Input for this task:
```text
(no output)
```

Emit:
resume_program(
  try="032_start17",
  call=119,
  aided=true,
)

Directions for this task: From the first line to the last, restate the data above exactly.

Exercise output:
```text
(no output)
```

Emit:
resume_program(
  try="032_start17",
  call=119,
  aided=true,
)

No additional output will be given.